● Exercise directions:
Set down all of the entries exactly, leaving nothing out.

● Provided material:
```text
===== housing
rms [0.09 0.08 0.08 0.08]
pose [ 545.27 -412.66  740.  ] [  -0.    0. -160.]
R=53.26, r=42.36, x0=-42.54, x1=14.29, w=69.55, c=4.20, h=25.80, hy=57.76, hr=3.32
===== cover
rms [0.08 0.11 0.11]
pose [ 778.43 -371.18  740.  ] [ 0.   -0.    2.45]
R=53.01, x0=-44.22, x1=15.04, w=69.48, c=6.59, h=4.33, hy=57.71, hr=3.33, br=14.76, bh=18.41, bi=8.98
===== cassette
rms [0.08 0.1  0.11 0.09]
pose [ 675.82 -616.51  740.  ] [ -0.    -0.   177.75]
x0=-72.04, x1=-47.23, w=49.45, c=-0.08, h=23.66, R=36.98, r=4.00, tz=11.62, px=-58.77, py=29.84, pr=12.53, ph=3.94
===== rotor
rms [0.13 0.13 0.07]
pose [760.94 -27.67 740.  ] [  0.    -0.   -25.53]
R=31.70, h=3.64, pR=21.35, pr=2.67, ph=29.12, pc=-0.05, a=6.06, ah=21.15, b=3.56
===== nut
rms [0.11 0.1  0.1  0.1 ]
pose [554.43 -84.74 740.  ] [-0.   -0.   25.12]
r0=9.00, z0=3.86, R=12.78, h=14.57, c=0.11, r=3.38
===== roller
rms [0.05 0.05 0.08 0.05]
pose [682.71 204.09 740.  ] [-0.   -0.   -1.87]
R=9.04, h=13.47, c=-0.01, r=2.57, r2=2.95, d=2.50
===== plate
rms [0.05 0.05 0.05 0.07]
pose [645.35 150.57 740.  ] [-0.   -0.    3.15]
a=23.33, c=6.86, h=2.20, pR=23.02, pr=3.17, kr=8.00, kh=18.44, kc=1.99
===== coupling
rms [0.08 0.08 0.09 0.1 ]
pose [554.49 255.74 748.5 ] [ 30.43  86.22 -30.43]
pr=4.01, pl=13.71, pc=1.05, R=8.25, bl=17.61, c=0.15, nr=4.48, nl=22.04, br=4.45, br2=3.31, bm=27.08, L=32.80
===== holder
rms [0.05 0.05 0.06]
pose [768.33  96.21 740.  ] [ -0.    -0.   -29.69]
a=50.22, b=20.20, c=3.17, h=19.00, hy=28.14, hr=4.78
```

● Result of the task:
```text
===== housing
rms [0.09 0.08 0.08 0.08]
pose [ 545.27 -412.66  740.  ] [  -0.    0. -160.]
R=53.26, r=42.36, x0=-42.54, x1=14.29, w=69.55, c=4.20, h=25.80, hy=57.76, hr=3.32
===== cover
rms [0.08 0.11 0.11]
pose [ 778.43 -371.18  740.  ] [ 0.   -0.    2.45]
R=53.01, x0=-44.22, x1=15.04, w=69.48, c=6.59, h=4.33, hy=57.71, hr=3.33, br=14.76, bh=18.41, bi=8.98
===== cassette
rms [0.08 0.1  0.11 0.09]
pose [ 675.82 -616.51  740.  ] [ -0.    -0.   177.75]
x0=-72.04, x1=-47.23, w=49.45, c=-0.08, h=23.66, R=36.98, r=4.00, tz=11.62, px=-58.77, py=29.84, pr=12.53, ph=3.94
===== rotor
rms [0.13 0.13 0.07]
pose [760.94 -27.67 740.  ] [  0.    -0.   -25.53]
R=31.70, h=3.64, pR=21.35, pr=2.67, ph=29.12, pc=-0.05, a=6.06, ah=21.15, b=3.56
===== nut
rms [0.11 0.1  0.1  0.1 ]
pose [554.43 -84.74 740.  ] [-0.   -0.   25.12]
r0=9.00, z0=3.86, R=12.78, h=14.57, c=0.11, r=3.38
===== roller
rms [0.05 0.05 0.08 0.05]
pose [682.71 204.09 740.  ] [-0.   -0.   -1.87]
R=9.04, h=13.47, c=-0.01, r=2.57, r2=2.95, d=2.50
===== plate
rms [0.05 0.05 0.05 0.07]
pose [645.35 150.57 740.  ] [-0.   -0.    3.15]
a=23.33, c=6.86, h=2.20, pR=23.02, pr=3.17, kr=8.00, kh=18.44, kc=1.99
===== coupling
rms [0.08 0.08 0.09 0.1 ]
pose [554.49 255.74 748.5 ] [ 30.43  86.22 -30.43]
pr=4.01, pl=13.71, pc=1.05, R=8.25, bl=17.61, c=0.15, nr=4.48, nl=22.04, br=4.45, br2=3.31, bm=27.08, L=32.80
===== holder
rms [0.05 0.05 0.06]
pose [768.33  96.21 740.  ] [ -0.    -0.   -29.69]
a=50.22, b=20.20, c=3.17, h=19.00, hy=28.14, hr=4.78
```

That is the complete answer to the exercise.